Sedentary living, barely plausible a century past, seems to have become the norm in our modern world. Alarmingly, whilst current UK guidelines suggests that adults should engage in at least 150-minutes per week (roughly 20 minutes per day) of moderate aerobic activity; in 2008, the Health Survey for England found that only 6% of men and 4% of women were actually meeting this modest recommendation. (2)
Diet also plays a key role in the integrity of our bones. Acidic foods increase acidity in the blood, and the body responds by drawing minerals out of the bones to help re-alkalize the system. The more acidic we become, the more the body will draw from the bones mineral reserves.
Whilst this logic is easy enough to comprehend, the specifics around what does and doesn’t pertain to dietary acidity remains ambiguous.
Pasteurized dairy in the form of milk, cheese and yogurt, has long been accepted as “good for the teeth and bones”, yet it is increasingly becoming understood that an over reliance on animal derived calcium, coupled with the detrimental effects of modern intensive farming practice, is actually counter to this cause.
As Phyllis Balch explains in her seminal work on nutritional healing;
“People in the United States consume more dairy products per capita than any other two nations on earth put together, yet also have the world’s highest rates of osteoporosis and bone fractures among elderly people”. (3)

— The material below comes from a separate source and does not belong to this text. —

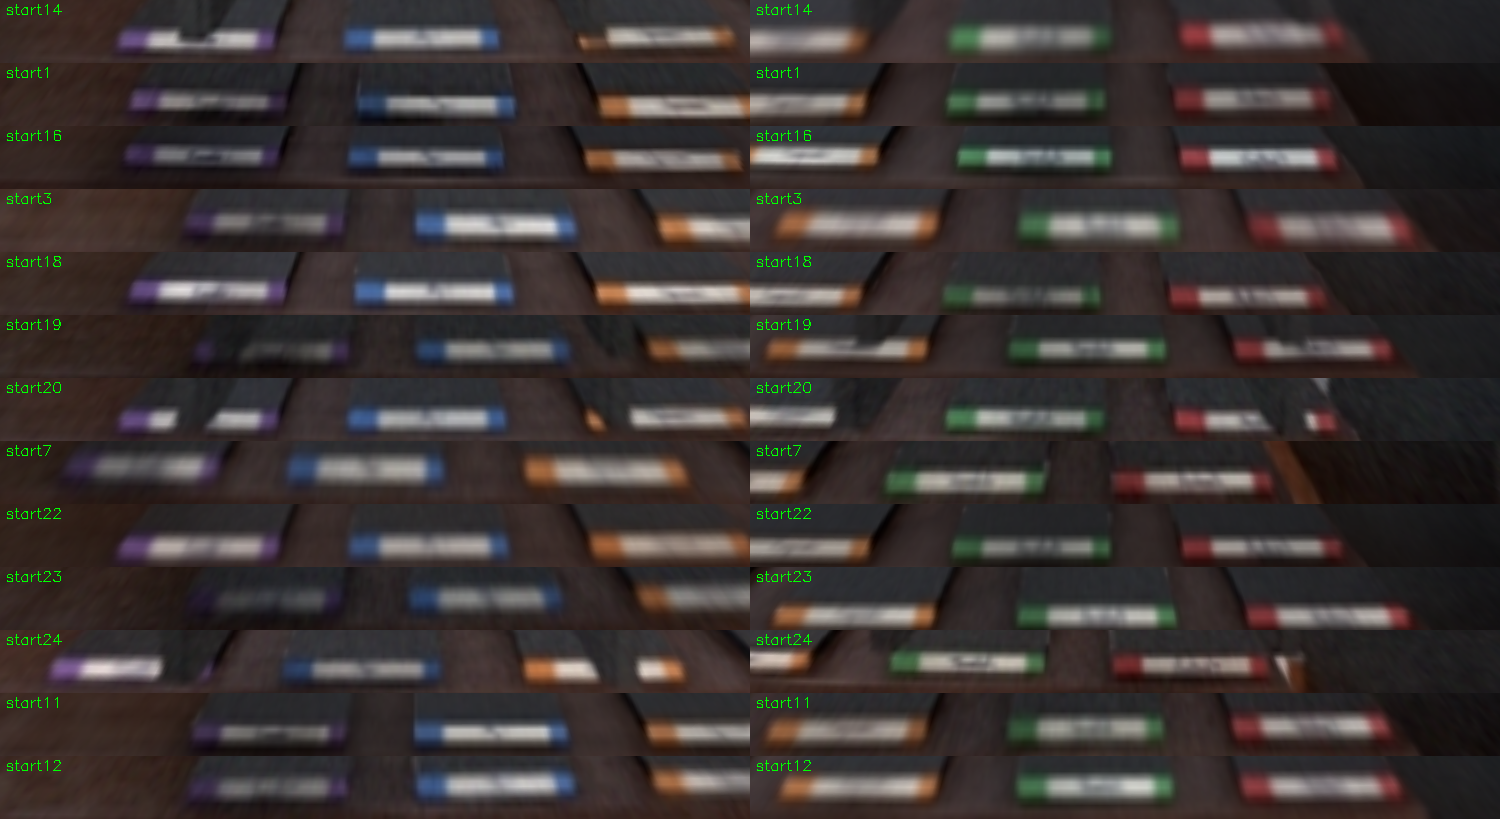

Additional influences in the development of osteoporosis are the quantity of meat, salt, sugar, alcohol and caffeine that people consume. Carbonated drinks are also problematic; and it goes without saying that a diet lacking in raw salad leaves and dark green leafy vegetables (both of which are excellent sources of dietary calcium) will exacerbate acidity.
ENTER STAGE THREE
What the BBC did not tell us in its subtle attack on ‘fad’ diets and the health advice given by anybody other than a medical doctor; but the National Osteoporosis Society in fact do, is that;
“If you don’t eat dairy products, you will need to include lots of other calcium-rich foods such as green leafy vegetables, almonds, sesame seeds, dried fruit, pulses, fortified soya drinks and soya protein (tofu) in your diet.”
“A vegetarian diet is not a risk factor for osteoporosis and vegetarians and vegans do not appear to have poorer bone health than the rest of the population.” (4)
Dairy is delicious, and can be enjoyed as part of broad-based, seasonally variable diet.
But dairy is not an essential food group by any stretch of the imagination, and for too long we have been told that it is, by those who produce it in concentrated animal feeding operations (CAFOs) and whose finances, rather than our health, are being put at risk as society realises it was being duped all along.
In the words of Arthur Schopenhauer;
“All truth passes through three stages. First, it is ridiculed. Second, it is violently opposed. Third, it is accepted as being self-evident.”
Calcium is needed for strong teeth and bones, but so too are many other minerals and vitamins; all of which are found abundantly in plants. And it is these, not dairy, that people are lacking and need to be encouraged to eat more of.
- University of Reading, 2015, Heart Health – a guide to cardiovascular disease.
- Phyllis A. Balch CNC, 2010, Prescription for Nutritional Healing.